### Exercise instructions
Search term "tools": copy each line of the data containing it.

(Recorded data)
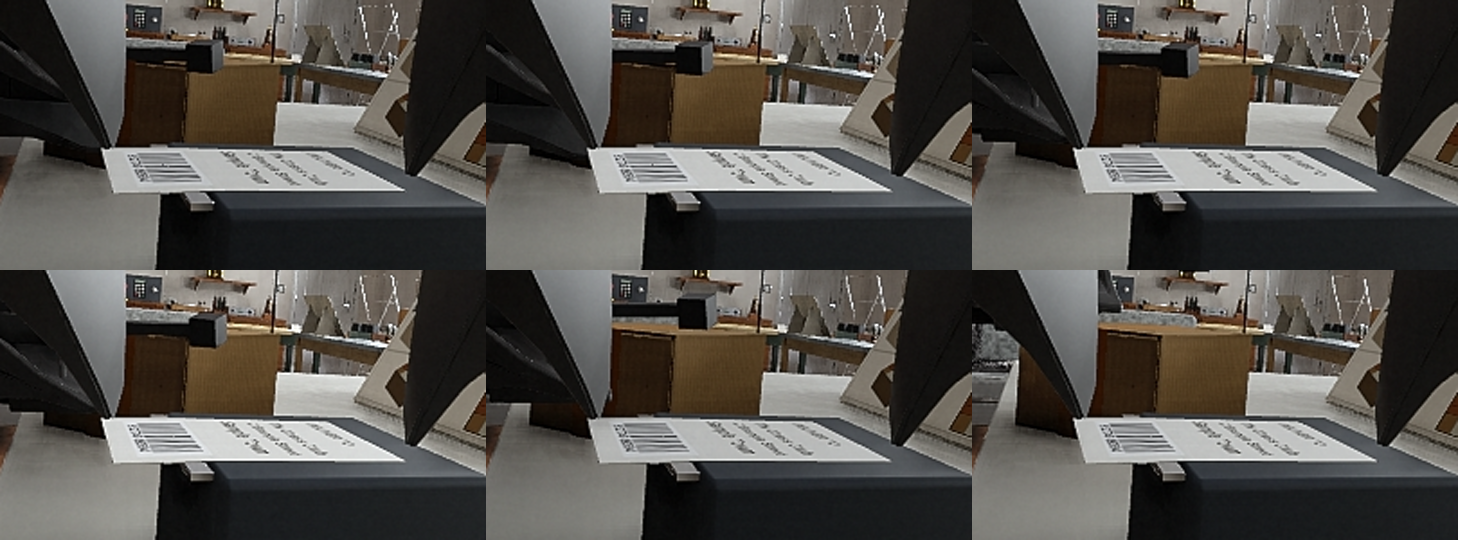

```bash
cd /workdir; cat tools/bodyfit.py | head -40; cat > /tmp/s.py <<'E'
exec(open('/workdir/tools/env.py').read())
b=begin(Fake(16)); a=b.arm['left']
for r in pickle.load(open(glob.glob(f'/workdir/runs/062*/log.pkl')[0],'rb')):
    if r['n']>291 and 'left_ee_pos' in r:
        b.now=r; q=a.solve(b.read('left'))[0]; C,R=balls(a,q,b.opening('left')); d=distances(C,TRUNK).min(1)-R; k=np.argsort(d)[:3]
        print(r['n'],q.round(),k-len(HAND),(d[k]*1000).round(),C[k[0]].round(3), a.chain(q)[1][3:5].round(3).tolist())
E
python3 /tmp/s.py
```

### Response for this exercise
cd /workdir; cat tools/bodyfit.py | head -40; cat > /tmp/s.py <<'E'
exec(open('/workdir/tools/env.py').read())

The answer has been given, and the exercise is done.